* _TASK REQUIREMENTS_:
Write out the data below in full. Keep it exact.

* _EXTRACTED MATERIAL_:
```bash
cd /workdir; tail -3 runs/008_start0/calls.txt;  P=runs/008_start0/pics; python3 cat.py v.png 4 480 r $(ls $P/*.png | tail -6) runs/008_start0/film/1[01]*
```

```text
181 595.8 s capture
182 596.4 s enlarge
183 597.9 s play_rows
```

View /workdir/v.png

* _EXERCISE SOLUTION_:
```bash
cd /workdir; tail -3 runs/008_start0/calls.txt;  P=runs/008_start0/pics; python3 cat.py v.png 4 480 r $(ls $P/*.png | tail -6) runs/008_start0/film/1[01]*
```

```text
181 595.8 s capture
182 596.4 s enlarge
183 597.9 s play_rows
```

View /workdir/v.png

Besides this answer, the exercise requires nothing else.